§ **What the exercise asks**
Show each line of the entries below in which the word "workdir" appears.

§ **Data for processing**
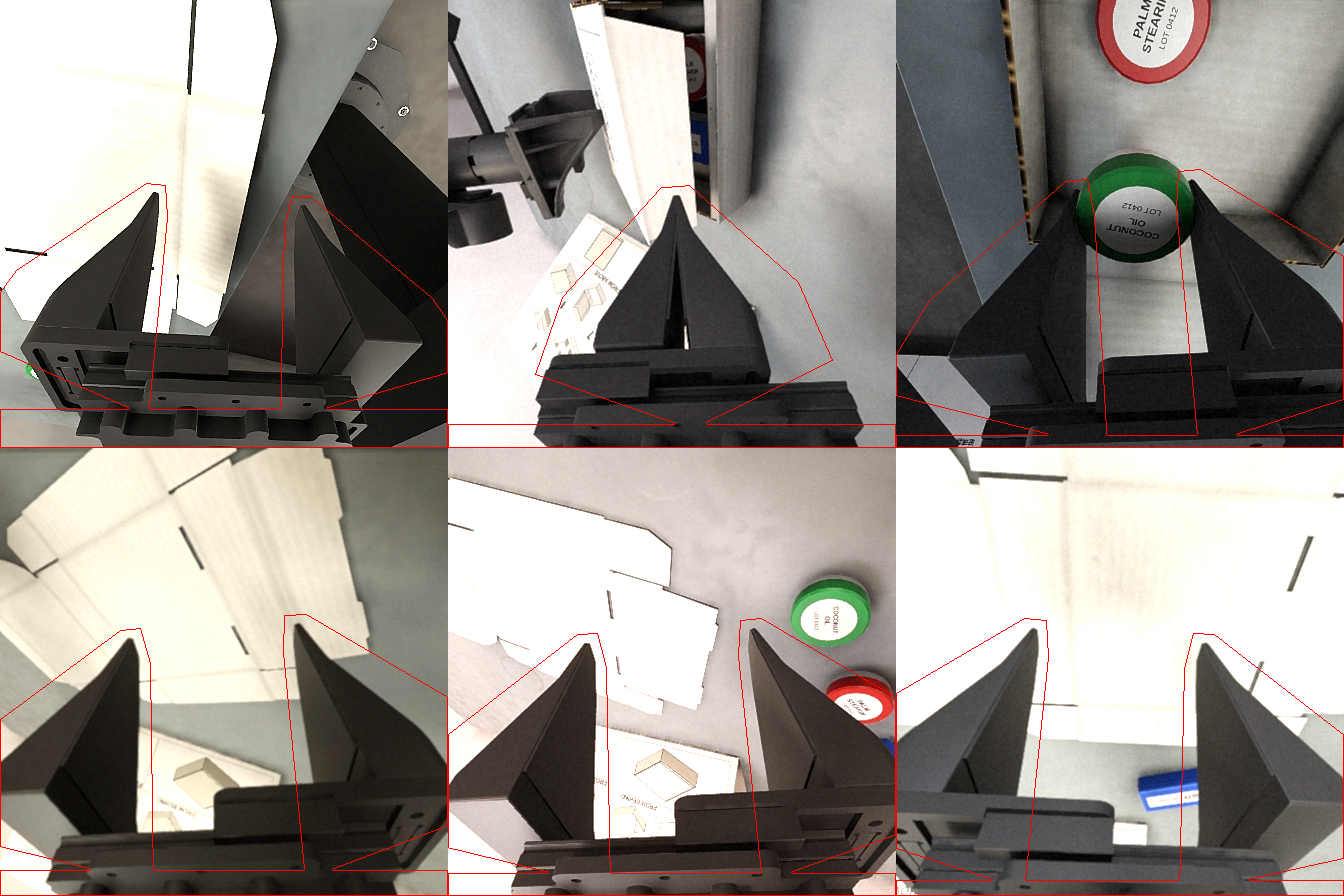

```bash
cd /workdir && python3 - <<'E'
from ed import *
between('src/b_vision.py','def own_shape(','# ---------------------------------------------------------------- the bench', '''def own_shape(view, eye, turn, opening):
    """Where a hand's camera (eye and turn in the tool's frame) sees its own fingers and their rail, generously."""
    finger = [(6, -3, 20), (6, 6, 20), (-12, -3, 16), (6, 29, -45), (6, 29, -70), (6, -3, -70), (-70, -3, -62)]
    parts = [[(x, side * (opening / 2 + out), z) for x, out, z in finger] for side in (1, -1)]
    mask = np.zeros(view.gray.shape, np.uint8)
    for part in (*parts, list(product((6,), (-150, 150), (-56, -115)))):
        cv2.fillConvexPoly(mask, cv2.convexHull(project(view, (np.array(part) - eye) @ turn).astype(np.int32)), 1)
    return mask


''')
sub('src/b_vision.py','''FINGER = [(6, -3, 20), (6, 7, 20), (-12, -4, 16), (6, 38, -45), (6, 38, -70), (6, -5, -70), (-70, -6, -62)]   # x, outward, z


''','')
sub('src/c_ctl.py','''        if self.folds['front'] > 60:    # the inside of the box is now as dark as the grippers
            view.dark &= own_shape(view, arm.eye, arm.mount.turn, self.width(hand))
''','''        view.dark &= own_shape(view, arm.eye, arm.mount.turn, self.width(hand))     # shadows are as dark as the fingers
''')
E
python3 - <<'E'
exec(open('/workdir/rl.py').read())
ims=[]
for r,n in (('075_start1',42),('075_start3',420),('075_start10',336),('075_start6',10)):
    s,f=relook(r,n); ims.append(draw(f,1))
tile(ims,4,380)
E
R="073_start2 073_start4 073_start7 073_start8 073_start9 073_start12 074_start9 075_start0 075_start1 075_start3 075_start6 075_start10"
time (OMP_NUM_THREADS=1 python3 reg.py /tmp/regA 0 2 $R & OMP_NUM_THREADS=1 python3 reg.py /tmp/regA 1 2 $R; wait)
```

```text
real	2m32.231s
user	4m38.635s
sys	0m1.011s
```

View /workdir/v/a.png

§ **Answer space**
cd /workdir && python3 - <<'E'
exec(open('/workdir/rl.py').read())
View /workdir/v/a.png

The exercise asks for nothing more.